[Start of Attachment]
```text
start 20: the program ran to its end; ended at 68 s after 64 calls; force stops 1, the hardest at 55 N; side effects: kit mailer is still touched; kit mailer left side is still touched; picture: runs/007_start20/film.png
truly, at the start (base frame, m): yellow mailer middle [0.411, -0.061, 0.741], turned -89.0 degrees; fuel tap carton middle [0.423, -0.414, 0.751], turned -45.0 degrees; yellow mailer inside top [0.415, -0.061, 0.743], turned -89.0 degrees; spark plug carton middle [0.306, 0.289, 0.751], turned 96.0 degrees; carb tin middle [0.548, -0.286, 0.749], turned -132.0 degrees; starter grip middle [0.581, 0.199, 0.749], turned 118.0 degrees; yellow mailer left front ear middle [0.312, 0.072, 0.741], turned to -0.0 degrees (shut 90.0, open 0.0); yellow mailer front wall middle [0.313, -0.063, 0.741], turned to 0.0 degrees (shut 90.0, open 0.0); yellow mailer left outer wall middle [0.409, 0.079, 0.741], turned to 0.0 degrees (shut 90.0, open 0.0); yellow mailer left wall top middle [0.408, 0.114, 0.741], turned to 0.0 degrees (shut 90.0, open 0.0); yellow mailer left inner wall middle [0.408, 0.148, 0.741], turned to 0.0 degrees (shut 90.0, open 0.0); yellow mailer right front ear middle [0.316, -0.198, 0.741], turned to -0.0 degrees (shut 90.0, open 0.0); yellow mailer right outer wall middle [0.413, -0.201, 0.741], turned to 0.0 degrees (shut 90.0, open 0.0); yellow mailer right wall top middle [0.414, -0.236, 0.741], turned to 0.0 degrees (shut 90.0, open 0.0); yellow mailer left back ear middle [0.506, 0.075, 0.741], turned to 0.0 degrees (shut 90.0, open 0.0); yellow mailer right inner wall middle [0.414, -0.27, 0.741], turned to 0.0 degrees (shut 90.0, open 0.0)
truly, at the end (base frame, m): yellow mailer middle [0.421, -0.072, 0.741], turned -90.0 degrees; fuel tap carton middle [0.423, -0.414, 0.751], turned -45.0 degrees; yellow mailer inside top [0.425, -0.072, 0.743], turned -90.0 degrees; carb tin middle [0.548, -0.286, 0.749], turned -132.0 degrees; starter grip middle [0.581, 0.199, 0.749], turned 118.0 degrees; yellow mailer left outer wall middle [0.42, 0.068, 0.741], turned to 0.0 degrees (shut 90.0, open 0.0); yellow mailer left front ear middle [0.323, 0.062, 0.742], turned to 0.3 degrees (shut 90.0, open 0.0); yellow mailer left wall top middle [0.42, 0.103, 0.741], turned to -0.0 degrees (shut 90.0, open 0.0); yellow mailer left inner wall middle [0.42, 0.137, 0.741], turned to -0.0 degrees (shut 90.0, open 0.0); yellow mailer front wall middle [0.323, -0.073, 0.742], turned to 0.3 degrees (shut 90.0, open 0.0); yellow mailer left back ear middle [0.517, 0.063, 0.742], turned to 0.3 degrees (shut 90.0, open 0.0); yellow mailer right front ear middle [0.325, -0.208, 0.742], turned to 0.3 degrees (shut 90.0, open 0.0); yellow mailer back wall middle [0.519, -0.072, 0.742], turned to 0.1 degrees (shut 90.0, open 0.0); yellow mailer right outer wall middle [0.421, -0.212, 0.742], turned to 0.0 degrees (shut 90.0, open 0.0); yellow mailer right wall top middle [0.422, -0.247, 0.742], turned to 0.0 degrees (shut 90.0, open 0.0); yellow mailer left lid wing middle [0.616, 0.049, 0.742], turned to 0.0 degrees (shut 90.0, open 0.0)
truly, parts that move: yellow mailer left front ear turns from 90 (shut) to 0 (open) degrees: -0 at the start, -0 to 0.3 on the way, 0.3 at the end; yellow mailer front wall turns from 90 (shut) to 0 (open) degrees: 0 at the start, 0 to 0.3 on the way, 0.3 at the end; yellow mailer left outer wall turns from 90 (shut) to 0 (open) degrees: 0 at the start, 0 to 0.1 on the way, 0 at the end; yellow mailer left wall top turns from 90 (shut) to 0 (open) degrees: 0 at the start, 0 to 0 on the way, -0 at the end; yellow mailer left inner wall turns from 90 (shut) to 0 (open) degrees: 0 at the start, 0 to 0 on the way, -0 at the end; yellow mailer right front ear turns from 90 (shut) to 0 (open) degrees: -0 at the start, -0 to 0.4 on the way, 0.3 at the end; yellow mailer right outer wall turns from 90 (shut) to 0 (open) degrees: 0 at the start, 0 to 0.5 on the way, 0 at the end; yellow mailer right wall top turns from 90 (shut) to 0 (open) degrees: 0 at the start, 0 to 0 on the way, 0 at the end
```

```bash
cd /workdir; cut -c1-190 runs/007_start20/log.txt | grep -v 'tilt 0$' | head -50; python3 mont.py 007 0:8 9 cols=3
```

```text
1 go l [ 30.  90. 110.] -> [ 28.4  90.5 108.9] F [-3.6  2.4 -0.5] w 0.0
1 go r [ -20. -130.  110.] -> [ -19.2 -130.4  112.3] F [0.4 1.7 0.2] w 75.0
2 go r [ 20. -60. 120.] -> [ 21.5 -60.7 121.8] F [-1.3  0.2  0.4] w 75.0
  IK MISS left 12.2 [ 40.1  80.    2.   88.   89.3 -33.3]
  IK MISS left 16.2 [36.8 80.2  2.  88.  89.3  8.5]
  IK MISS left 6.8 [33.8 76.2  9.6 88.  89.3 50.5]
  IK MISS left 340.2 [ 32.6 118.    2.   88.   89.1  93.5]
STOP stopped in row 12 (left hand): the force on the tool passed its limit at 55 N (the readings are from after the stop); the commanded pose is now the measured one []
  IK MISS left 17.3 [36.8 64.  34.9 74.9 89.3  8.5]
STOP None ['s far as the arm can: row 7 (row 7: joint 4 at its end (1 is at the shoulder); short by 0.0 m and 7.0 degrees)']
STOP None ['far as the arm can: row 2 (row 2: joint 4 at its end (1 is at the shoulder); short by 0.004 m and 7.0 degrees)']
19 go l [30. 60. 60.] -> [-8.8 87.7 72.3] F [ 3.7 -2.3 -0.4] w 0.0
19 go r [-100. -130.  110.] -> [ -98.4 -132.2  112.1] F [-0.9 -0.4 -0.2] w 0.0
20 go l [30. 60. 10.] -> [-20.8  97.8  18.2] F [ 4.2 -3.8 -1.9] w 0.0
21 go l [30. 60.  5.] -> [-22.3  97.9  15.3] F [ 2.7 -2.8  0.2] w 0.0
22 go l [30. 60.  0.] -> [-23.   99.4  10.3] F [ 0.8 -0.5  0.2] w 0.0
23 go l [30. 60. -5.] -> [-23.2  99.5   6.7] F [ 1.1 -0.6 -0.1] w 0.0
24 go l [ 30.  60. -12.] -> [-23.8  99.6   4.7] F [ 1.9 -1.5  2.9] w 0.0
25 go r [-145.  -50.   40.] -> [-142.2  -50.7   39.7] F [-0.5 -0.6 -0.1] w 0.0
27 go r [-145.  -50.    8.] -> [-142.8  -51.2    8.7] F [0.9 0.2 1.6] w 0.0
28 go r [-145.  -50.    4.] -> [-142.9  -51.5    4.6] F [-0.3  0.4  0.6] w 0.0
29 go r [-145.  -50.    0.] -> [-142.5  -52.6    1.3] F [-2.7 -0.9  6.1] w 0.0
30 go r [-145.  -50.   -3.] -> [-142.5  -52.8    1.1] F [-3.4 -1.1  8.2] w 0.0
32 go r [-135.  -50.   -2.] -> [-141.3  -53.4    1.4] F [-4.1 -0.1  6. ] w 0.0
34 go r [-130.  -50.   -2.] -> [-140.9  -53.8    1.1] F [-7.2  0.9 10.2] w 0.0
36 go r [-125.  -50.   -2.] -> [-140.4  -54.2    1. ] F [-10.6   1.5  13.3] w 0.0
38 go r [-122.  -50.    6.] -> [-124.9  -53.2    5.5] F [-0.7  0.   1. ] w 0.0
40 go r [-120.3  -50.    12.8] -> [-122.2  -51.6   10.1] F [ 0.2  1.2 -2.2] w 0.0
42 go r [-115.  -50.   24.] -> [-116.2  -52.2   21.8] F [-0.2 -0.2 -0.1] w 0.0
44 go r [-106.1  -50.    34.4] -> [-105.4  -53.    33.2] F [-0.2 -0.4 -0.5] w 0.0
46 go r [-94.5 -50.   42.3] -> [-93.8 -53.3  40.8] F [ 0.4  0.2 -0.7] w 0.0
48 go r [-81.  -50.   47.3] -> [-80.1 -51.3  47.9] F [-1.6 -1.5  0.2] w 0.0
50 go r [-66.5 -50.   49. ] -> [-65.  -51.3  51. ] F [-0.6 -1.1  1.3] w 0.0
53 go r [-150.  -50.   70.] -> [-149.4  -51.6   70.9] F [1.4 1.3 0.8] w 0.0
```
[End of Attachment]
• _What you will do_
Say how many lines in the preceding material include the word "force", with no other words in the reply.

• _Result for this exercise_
2